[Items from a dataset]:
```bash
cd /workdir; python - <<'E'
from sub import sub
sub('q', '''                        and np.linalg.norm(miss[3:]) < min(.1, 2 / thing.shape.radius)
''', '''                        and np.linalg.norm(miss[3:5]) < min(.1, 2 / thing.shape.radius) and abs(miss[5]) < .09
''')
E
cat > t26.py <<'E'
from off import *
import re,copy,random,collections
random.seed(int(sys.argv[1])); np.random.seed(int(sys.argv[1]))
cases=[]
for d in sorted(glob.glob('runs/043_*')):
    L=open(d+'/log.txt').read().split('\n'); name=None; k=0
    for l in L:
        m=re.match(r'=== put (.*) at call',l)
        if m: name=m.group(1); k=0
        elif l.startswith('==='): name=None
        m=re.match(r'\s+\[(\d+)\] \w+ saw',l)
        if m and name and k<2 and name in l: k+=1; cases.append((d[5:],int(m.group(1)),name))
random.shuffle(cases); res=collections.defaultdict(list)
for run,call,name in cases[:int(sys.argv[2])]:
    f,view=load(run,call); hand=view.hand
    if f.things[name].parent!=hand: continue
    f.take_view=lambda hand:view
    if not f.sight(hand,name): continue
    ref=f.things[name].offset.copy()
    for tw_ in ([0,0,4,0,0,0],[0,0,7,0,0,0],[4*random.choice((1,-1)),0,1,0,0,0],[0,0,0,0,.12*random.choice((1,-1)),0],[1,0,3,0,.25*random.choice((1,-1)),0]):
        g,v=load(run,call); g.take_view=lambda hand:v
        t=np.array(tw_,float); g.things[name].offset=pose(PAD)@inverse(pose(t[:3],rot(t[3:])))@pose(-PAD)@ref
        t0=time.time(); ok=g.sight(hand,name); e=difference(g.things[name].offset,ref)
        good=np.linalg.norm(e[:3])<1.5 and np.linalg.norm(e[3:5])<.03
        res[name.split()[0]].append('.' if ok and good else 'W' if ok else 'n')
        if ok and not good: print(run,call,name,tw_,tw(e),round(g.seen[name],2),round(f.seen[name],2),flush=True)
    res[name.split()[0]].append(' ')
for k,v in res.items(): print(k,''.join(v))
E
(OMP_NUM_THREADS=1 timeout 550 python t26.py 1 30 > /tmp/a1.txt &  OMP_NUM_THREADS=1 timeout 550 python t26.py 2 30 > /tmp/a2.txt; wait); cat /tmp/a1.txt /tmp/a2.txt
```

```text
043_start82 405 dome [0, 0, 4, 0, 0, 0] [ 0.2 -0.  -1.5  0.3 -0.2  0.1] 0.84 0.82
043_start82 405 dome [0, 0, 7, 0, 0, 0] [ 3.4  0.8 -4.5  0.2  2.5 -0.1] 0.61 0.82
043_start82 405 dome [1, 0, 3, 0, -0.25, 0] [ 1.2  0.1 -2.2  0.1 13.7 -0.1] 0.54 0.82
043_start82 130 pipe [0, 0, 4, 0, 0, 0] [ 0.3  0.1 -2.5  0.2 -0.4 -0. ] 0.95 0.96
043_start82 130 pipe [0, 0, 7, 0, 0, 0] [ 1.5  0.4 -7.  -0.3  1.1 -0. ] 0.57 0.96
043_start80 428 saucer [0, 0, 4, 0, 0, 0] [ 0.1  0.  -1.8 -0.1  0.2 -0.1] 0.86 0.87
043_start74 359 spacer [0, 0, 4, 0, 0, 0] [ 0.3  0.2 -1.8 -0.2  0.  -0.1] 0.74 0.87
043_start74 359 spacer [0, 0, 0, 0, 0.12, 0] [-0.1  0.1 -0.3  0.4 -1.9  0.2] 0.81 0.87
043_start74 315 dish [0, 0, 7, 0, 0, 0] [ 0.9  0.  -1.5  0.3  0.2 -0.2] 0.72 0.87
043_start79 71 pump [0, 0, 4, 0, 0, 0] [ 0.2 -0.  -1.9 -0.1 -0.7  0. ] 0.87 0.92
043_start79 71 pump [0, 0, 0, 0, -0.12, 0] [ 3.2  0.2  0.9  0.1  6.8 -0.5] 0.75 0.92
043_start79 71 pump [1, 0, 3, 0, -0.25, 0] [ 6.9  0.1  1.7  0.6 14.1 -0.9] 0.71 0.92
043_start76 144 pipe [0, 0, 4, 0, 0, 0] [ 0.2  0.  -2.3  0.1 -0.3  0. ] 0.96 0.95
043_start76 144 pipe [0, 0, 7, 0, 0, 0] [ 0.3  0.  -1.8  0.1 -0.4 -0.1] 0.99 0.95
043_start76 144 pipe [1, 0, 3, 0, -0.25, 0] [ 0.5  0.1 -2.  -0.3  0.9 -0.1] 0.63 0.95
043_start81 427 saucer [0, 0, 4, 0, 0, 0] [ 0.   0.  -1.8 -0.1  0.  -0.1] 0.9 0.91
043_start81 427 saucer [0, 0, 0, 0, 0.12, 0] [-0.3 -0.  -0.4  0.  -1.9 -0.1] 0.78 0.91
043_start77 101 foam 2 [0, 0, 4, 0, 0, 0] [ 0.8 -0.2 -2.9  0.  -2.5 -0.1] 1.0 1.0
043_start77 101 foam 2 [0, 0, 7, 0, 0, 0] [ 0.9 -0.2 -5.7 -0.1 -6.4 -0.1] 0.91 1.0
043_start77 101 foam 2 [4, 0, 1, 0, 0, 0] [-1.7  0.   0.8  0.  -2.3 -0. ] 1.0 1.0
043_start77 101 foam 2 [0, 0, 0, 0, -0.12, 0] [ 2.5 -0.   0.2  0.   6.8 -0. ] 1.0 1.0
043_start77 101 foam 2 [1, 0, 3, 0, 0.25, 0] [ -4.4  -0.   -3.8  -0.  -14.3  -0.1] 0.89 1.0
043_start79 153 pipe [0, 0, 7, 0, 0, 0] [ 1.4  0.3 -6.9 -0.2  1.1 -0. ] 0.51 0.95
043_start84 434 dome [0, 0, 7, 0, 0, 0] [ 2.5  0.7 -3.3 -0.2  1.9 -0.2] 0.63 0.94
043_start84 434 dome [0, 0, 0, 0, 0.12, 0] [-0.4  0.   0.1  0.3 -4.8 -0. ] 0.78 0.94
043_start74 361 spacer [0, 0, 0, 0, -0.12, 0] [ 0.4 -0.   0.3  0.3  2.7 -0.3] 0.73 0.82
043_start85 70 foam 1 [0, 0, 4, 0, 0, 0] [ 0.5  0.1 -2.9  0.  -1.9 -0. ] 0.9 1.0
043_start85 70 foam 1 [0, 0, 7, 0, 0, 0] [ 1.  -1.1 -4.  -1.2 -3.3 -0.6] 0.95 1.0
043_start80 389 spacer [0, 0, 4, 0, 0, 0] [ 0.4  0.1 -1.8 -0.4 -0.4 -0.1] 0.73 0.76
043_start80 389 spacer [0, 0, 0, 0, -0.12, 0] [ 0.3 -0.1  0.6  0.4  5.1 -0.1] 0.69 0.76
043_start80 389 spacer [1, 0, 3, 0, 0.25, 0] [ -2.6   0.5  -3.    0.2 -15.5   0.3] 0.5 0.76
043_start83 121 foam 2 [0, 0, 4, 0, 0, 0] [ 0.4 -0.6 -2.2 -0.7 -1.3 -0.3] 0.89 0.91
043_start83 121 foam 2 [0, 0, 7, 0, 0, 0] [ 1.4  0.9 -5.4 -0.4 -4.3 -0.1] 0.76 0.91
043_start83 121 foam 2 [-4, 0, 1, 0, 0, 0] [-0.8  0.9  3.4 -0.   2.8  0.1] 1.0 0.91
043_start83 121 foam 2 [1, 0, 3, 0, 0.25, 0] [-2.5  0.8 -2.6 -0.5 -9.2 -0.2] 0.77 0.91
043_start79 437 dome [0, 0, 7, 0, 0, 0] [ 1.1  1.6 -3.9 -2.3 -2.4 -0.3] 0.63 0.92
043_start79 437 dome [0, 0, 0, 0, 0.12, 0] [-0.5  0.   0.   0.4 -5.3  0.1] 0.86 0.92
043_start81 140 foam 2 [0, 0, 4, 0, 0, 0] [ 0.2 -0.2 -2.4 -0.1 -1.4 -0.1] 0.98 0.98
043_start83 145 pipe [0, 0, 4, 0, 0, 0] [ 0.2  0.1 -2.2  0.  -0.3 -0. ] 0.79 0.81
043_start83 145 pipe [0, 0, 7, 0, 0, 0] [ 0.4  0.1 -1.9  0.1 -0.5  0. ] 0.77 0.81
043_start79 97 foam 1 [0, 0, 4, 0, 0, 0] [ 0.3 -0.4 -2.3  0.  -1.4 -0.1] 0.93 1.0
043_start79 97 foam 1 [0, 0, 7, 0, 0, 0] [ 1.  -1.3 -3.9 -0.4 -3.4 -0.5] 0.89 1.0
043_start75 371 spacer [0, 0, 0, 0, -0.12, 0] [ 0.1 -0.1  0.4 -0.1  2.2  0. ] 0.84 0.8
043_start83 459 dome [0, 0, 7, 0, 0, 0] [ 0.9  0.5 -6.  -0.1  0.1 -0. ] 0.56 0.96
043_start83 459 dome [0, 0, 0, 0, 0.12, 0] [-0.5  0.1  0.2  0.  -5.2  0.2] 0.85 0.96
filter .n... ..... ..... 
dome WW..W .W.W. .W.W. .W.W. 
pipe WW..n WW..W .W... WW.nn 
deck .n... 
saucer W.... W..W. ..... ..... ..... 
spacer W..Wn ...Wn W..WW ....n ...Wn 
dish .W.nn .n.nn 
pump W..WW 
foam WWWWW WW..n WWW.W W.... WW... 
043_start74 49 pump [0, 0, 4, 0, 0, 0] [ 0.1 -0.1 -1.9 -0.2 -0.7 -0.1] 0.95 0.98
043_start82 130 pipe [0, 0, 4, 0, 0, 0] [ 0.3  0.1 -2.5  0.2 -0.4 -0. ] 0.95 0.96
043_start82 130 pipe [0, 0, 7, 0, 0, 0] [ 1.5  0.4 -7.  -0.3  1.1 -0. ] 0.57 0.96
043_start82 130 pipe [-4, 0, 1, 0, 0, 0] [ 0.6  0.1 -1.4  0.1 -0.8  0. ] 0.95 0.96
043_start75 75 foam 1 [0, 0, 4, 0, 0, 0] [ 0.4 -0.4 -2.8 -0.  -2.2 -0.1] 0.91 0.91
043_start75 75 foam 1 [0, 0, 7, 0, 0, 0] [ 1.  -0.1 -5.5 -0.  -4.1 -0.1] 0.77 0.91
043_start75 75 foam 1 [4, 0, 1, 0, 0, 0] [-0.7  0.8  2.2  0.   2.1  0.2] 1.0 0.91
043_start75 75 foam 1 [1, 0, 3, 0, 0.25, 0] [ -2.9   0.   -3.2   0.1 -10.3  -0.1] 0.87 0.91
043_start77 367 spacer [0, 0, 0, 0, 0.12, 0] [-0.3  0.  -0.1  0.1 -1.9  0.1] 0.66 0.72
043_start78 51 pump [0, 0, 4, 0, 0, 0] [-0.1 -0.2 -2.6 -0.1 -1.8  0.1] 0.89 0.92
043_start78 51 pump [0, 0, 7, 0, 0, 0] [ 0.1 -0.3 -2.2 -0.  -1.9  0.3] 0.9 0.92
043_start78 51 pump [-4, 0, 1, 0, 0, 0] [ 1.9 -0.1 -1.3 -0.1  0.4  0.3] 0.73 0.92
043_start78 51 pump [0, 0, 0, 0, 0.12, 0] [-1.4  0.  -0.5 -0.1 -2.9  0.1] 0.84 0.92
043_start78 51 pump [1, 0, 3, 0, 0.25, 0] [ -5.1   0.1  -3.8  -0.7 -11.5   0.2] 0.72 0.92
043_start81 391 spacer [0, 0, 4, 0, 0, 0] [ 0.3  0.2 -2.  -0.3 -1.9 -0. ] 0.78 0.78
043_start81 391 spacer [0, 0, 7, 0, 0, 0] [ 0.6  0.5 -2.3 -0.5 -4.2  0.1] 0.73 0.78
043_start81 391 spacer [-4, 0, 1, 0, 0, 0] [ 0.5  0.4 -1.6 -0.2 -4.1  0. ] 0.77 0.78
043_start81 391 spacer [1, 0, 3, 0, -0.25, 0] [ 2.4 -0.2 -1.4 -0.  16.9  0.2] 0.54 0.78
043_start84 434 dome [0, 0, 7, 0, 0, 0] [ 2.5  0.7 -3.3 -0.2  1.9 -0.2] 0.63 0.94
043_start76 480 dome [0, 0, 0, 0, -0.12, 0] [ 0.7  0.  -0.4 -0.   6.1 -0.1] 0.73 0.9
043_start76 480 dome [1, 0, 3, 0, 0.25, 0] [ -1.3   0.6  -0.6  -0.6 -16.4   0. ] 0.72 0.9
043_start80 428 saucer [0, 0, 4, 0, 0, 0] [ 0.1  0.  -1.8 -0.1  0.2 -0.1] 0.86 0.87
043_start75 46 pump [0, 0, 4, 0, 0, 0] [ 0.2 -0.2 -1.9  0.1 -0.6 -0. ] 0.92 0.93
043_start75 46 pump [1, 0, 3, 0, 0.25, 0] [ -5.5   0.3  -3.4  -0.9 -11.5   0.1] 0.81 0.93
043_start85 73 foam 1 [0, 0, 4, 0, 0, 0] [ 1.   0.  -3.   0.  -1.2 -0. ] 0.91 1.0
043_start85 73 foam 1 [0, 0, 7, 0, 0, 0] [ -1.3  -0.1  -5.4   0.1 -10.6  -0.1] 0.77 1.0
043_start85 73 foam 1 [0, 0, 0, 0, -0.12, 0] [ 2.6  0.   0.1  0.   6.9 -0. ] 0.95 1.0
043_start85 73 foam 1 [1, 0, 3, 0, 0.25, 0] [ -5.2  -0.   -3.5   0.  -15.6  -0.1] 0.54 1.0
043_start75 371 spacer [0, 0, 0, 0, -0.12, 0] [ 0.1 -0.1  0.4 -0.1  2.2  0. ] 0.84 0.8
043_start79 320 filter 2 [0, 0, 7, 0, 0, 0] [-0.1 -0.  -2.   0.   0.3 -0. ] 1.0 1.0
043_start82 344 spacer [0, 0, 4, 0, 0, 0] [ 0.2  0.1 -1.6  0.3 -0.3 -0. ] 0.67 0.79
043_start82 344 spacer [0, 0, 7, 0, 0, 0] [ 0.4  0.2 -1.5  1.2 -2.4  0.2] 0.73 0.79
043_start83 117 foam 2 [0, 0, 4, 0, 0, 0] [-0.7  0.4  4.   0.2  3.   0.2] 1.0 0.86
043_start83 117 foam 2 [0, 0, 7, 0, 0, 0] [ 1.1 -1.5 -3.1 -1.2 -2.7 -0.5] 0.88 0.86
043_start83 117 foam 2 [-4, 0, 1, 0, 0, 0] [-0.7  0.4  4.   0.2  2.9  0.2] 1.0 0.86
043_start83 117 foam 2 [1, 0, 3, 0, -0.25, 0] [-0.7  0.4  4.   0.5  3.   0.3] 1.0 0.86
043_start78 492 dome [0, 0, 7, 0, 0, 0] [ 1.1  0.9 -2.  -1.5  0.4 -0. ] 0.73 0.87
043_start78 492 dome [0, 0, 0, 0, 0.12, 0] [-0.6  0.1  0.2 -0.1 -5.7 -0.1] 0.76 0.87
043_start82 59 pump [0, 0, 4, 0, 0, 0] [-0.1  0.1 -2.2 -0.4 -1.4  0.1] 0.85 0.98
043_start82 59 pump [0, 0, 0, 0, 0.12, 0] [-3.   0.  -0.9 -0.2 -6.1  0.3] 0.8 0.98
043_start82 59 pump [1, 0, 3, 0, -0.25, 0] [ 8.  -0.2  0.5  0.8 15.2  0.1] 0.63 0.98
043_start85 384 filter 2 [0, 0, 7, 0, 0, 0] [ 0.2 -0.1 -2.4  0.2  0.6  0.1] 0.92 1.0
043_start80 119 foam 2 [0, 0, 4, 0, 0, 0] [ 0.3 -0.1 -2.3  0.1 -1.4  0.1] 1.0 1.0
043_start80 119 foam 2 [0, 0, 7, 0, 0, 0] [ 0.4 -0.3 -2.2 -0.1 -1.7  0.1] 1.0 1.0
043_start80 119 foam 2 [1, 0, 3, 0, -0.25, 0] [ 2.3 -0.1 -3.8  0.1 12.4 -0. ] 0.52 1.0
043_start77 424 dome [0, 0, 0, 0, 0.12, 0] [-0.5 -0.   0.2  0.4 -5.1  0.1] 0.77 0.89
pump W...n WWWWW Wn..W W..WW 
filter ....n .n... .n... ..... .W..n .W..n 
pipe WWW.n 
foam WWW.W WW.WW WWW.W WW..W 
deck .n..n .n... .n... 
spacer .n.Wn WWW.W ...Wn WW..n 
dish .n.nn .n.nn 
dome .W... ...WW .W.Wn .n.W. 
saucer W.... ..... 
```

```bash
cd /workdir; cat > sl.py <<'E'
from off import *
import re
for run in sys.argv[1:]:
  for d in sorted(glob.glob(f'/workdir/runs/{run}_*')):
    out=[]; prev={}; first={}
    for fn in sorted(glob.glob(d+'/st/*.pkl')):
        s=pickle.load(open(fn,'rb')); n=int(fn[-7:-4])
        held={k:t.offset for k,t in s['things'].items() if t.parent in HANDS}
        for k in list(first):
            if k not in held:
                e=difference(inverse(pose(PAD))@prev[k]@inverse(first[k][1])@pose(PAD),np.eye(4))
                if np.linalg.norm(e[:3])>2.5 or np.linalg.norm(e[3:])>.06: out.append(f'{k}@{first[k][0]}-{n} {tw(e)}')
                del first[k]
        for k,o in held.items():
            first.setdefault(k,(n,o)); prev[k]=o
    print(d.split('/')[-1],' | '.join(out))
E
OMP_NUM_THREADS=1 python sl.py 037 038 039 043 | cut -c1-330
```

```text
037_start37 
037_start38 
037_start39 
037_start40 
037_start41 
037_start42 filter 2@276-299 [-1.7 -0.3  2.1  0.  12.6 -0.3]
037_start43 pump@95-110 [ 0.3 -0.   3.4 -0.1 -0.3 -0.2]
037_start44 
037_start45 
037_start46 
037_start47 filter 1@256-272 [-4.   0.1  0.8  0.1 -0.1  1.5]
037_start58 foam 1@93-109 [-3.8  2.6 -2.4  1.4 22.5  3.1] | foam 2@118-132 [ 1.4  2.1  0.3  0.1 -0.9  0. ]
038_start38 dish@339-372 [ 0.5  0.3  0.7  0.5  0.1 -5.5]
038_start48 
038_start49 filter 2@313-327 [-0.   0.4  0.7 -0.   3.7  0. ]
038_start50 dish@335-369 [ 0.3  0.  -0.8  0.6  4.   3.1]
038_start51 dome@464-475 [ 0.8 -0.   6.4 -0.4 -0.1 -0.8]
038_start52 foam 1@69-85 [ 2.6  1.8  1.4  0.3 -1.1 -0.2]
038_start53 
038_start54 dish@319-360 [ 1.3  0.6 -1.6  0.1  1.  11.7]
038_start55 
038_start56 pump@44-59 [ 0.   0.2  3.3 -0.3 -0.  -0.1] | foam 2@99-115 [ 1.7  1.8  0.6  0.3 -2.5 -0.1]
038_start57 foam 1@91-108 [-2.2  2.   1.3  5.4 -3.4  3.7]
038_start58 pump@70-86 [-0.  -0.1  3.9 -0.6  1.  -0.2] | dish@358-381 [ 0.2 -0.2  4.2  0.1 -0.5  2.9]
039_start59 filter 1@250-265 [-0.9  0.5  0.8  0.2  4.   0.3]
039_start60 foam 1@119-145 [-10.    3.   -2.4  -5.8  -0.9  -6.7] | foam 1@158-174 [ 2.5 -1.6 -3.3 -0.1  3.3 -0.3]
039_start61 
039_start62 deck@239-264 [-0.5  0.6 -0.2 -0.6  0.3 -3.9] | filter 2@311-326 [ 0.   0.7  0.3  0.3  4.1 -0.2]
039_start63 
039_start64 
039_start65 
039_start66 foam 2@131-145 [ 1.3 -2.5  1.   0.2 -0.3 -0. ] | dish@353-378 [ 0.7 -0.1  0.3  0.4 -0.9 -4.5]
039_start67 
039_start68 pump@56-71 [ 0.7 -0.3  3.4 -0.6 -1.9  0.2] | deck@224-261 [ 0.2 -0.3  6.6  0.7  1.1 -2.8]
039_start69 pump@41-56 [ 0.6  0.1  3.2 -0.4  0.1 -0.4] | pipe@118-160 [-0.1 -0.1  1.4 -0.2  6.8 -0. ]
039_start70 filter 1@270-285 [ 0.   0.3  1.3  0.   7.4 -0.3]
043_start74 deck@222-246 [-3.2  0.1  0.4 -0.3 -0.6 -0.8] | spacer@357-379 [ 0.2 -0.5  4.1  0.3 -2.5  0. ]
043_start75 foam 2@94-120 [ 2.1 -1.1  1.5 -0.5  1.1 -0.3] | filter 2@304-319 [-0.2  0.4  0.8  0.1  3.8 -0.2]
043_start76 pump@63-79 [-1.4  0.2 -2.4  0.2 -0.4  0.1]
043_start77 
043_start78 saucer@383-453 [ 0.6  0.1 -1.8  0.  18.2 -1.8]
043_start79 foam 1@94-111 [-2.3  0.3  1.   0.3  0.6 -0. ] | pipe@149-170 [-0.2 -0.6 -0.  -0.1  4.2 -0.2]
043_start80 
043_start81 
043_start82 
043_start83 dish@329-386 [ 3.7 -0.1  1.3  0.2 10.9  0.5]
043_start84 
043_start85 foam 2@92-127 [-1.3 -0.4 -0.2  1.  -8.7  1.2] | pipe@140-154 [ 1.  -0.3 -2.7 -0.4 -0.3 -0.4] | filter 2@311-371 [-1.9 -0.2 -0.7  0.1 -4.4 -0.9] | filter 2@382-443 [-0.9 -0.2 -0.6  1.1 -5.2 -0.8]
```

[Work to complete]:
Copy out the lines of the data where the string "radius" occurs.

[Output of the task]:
sub('q', '''                        and np.linalg.norm(miss[3:]) < min(.1, 2 / thing.shape.radius)
''', '''                        and np.linalg.norm(miss[3:5]) < min(.1, 2 / thing.shape.radius) and abs(miss[5]) < .09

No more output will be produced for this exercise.